Out of more than 277,000 people currently on the NDIS, Ms Mallett said around 60 per cent have a cognitive impairment.

"These people are mainly dependant on family, friends and other people — like their support workers and service providers — to speak up for them," she said.

Ms Mallett argued that access to independent advocacy was "crucial" to the success of the NDIS.

These are just some of the problems that we see in the current scheme, but on top of this we know that there is inadequate training for staff. We know from reports that planners are asking participants inappropriate questions about their disability because they simply haven't been trained on how to work with people who have a disability.

One of the biggest problems with the services is that there is simply not enough service in regional areas. People can't access the services they have been funded to get, because they just don't exist, so, rather than doing some work on improving those, this government here is bringing in this bill to remove the independence. There is also an inability to utilise services properly. There is a massive bottleneck of services, meaning some participants can't utilise their plans properly, which leads to extra money left in their plans, which usually leads to a review where participants' plans are cut because they didn't spend it.

The IT system is not fit for purpose either. This was borrowed from Centrelink and is so confusing that even service providers are having trouble with it, let alone the very people that it is supposed to help: people with disability who are trying to use the system to access their funding. Yet the unspent funding is being cut through no fault of the people who got that funding but because of the fault of the system that isn't working for them.

The Greens believe that a healthy, functioning society embraces diversity and removes barriers to provide for equitable access and participation by all. All people have a right to independence, self-determination and choice in their lives. Surely everyone in this chamber agrees with that, and if you do agree with that then you cannot support this really flawed and terrible bill.

Disability policy and law is a matter of human rights as well as individual health and wellbeing. We want to see more people with disability on the board of the National Disability Insurance Scheme—people who have lived experience, who understand the complex nature of disability and who are committed to doing whatever it takes to ensure that every single participant has a positive experience that actually enables them to access all the supports and services they need to live a good life. And those supports and services also need to be provided to everyone in the community who needs them.
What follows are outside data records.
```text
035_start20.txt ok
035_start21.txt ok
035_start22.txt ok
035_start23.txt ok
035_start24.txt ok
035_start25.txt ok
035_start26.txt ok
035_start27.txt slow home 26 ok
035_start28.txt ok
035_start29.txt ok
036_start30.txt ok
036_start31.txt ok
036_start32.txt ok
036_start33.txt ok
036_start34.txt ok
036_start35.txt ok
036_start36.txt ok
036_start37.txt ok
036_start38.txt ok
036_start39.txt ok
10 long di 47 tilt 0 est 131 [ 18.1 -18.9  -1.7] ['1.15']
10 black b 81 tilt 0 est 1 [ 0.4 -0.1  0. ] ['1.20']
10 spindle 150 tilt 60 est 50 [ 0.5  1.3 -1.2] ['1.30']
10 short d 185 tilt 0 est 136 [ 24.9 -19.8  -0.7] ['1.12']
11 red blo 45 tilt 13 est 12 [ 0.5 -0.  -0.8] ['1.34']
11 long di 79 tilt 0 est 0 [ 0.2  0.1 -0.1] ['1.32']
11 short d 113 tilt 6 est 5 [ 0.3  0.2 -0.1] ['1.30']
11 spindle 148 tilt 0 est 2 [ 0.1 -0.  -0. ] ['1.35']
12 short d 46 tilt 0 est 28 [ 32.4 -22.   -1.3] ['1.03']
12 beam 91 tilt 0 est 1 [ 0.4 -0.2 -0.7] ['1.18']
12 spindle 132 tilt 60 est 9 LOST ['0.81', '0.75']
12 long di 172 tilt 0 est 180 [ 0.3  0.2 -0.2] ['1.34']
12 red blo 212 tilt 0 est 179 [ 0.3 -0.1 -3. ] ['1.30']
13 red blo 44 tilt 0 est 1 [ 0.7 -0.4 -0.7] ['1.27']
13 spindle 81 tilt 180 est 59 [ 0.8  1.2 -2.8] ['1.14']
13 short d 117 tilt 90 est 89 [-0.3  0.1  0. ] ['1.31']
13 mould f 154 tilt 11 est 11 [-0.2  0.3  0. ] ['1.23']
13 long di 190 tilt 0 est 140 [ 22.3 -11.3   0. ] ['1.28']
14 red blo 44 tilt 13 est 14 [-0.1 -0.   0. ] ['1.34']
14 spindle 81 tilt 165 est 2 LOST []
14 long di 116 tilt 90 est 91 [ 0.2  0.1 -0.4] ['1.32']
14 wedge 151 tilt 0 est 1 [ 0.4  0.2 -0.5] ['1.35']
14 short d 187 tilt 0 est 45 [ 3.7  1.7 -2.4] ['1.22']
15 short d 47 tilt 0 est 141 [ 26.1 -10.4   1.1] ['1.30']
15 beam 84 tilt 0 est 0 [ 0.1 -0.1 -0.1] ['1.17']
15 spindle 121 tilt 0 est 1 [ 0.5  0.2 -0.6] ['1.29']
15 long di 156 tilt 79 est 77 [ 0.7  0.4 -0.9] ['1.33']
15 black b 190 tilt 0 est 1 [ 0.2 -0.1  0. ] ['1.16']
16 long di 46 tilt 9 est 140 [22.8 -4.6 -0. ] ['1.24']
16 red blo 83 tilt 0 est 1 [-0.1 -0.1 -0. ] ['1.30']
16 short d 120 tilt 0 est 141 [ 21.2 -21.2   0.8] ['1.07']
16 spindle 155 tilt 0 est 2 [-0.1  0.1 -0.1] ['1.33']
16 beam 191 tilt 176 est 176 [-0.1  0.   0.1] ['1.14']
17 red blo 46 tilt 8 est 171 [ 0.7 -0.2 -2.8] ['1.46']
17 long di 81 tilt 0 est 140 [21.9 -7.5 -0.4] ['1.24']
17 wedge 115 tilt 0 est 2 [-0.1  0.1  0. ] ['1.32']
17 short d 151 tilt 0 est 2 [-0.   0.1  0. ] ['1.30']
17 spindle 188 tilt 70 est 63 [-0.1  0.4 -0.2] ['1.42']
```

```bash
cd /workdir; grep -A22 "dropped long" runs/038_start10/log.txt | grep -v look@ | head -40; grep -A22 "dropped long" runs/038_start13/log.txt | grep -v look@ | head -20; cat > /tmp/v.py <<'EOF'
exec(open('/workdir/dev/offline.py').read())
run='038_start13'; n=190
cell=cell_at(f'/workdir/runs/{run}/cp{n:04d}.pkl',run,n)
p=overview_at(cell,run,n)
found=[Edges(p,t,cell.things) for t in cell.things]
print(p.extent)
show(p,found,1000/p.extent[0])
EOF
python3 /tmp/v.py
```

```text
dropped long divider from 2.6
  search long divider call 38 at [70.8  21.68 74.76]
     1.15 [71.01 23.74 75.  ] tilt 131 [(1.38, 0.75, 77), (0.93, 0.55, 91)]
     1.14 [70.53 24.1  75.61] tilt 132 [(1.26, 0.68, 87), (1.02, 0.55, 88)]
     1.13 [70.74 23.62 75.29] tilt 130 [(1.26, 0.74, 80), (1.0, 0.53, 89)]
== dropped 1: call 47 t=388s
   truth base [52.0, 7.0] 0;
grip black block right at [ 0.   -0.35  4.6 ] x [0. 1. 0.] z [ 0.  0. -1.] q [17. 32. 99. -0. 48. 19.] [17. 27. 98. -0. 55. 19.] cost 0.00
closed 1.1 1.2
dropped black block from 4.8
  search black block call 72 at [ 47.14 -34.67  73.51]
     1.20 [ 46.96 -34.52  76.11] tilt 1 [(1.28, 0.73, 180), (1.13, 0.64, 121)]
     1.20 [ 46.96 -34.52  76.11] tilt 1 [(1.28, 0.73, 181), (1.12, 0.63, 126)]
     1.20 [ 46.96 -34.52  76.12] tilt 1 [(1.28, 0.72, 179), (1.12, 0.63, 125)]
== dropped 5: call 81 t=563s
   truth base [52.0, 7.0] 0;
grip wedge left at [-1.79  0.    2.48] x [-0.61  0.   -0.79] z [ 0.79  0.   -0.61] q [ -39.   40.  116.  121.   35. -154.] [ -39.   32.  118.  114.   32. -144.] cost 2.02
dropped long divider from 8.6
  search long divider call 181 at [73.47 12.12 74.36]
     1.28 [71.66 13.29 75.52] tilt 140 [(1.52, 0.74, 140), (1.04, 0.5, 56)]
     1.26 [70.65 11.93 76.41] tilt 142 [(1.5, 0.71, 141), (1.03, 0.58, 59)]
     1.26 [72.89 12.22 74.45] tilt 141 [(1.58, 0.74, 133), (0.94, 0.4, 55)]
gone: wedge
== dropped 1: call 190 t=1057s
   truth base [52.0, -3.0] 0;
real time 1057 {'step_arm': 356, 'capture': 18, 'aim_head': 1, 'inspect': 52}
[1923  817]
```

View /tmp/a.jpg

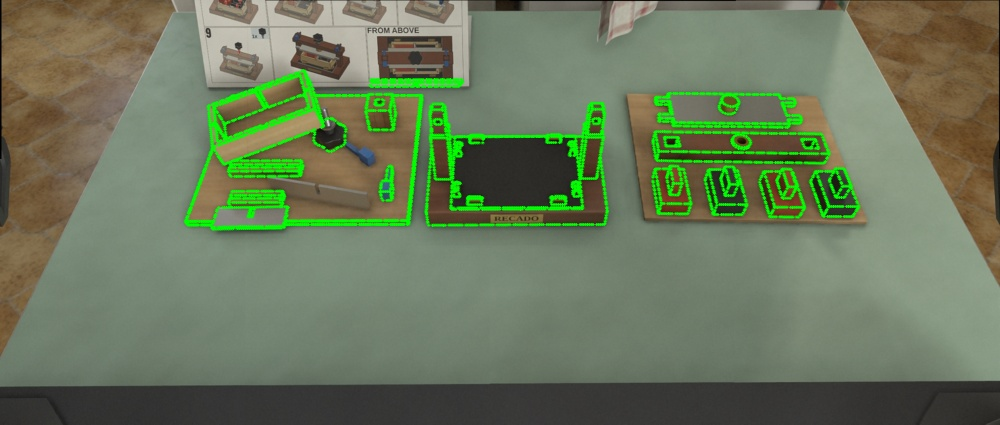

People with disability—we all know this—continue to fall through the cracks. People with disability continue to be locked out of the community. People with disability continue to be denied the same rights as other Australians. Failings of successive Labor and coalition governments have perpetuated this discrimination, often denying disabled people access to inclusive education, meaningful employment, adequate services and the support they need. It is an obligation on every single one of us who sit here and who sit in the other place to make sure that inclusive education, meaningful employment and adequate services are a bare minimum that people need.

Disabled people are so often shut out of our communities through outdated, discriminatory planning regulations. We must do better. We have to do better. There is no other option. It is definitely time—way past time, I would say—to talk about disability differently. It is way beyond time to start actually hearing and listening to what people with disability are telling us. It's time to build our places and spaces differently. It's time to change attitudes and realise that we are all different and unique and that an inclusive society is a better society for everyone, and we have a responsibility to change those attitudes as well as anyone else. We must recognise that it is not enough to just deliver services for people. We must work with them to ensure that they are the right services. We see that decisions that profoundly shape the lives of disabled people are currently being made without their genuine involvement. How can we ever justify that? We can't, because there is no justification for that.

The National Disability Insurance Scheme has the potential to transform the lives of people with disability, their families and their carers, and that must be our top priority. Of course, to do this, the scheme needs to work. The scheme needs to deliver on its promises and the scheme needs to meet the needs of the people. The Greens are 100 per cent committed to creating a fully funded and adequately staffed NDIS that is transparent, consultative and accountable. To be able to do that, we need the board to be independent. We need to have reflected on the board the lived experience of people with disability. We don't need the board to be corporatised and centralised.

The National Disability Insurance Scheme should, of course, be fully funded. The services that need to be delivered to people who need them have to be delivered as a matter of priority. It has to be staffed appropriately. Staff need to have the appropriate training, which is not actually being provided at this point in time. We need to remove the unnecessary staffing caps, because we need those staff and those services in every corner of Australia.

Photo of Jordon Steele-JohnJordon Steele-John (WA, Australian Greens) Share this | | Hansard source

People shouldn't have to fight.

Photo of Mehreen FaruqiMehreen Faruqi (NSW, Australian Greens) Share this | | Hansard source

I take that interjection from my colleague. People shouldn't have to fight to get those services; that is the right of people who live in our country.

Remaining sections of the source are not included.